Thanks to all who participated in the 11th annual golf tournament on Wednesday and congratulations to the tournament winners: The Ti-Sales team and Pat Gordon! Thursday was full of great training sessions and a busy vendor exhibit area. During lunch, we were honored to present Andre Rouleau (Graniteville) as this year's Tony Torchia Award winner. Andre was recognized for his dedication to the profession.

We recognized 94 members who celebrated membership anniversaries. Special thanks to founding member and long-time supporter Gilles Blais (Derby) for his many years of service to the rural water community. Also thank you to all of this year's sponsors for making the event a success:

Platinum Sponsor
E.J. Prescott

Gold Sponsors
Ferguson Waterworks
Leggette, Brashears & Graham, Inc.

Silver Sponsors
Phelps Engineering
Weston & Sampson

Bronze Sponsors
Associated Electro-Mechanics
ECS Consulting
Ford Meter Box

Please note that we will be returning to the Lake Morey Resort May 1st and 2nd, 2013 for the next Annual Conference and Trade Show.

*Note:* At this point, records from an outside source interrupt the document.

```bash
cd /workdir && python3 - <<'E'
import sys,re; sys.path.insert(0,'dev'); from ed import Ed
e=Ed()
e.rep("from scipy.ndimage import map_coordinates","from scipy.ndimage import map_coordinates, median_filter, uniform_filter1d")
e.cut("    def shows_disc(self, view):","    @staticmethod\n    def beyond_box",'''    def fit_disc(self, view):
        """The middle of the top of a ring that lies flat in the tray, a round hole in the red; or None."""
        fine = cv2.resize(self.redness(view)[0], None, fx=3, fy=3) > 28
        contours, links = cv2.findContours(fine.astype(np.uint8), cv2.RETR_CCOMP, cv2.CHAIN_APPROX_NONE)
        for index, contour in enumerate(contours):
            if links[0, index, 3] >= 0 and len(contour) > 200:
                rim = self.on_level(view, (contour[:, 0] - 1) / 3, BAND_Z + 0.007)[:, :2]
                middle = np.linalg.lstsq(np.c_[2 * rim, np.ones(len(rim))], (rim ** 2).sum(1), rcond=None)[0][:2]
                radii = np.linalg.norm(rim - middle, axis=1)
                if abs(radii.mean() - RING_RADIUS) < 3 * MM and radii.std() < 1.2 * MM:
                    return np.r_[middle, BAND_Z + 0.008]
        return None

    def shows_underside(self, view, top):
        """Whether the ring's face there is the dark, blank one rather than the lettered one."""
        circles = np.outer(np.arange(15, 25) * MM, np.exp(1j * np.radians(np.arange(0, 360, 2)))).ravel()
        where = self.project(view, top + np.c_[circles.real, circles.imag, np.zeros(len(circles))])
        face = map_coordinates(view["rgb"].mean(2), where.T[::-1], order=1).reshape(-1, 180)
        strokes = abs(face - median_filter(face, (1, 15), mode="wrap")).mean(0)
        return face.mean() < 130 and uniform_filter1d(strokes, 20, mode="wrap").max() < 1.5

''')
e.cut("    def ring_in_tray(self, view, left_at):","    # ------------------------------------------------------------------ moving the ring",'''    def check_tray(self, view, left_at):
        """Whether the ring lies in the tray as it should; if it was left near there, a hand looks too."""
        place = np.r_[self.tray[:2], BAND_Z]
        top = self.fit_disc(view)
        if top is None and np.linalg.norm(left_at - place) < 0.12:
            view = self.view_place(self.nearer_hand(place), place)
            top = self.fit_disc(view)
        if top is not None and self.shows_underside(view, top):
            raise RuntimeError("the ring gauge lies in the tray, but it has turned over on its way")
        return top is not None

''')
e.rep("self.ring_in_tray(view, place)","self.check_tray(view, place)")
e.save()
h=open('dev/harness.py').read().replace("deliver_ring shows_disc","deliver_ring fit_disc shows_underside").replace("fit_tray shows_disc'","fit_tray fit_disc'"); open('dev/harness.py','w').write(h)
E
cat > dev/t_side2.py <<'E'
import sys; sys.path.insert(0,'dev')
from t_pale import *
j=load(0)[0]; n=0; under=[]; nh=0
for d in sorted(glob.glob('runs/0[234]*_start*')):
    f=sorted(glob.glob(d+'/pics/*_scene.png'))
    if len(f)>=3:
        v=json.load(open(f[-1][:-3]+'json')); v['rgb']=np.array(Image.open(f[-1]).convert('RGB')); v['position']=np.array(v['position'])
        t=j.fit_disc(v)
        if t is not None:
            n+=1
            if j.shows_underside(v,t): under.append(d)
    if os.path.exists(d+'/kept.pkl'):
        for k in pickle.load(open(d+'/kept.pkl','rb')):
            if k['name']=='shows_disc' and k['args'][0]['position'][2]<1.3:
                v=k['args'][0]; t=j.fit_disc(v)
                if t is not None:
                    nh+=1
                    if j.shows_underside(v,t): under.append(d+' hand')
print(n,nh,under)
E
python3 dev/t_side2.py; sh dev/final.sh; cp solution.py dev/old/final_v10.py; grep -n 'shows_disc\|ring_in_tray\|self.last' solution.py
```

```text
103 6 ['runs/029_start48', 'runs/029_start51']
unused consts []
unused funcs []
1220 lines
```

Wilmington Wastewater Treatment Plant
P.O. Box 217
Wilmington, VT 05363

December 23, 2001

Shaun Fielder Executive Director
Vermont Rural Water Association

Dear Shaun,

The Town of Wilmington Wastewater Treatment Plant would like to send our sincere appreciation of the assistance that VRWA provided to us during tropical storm Irene. We would like to especially thank Wayne Graham and Aaron Perez for somehow finding a way to make it to Wilmington to assist us in getting our infrastructure back in service. Wayne was incredibly helpful in getting vactor truck to Town to cleanout several manholes and sewer mains that were filled with gravel, stones and debris Wayne spent nearly two days here working with us making our job of jetting water and sewer up and running again much, much easier.

Wayne's knowledge, experience and helpful had both during Irene and whenever asked is such a valuable asset to us and for that we are very thankful and appreciative.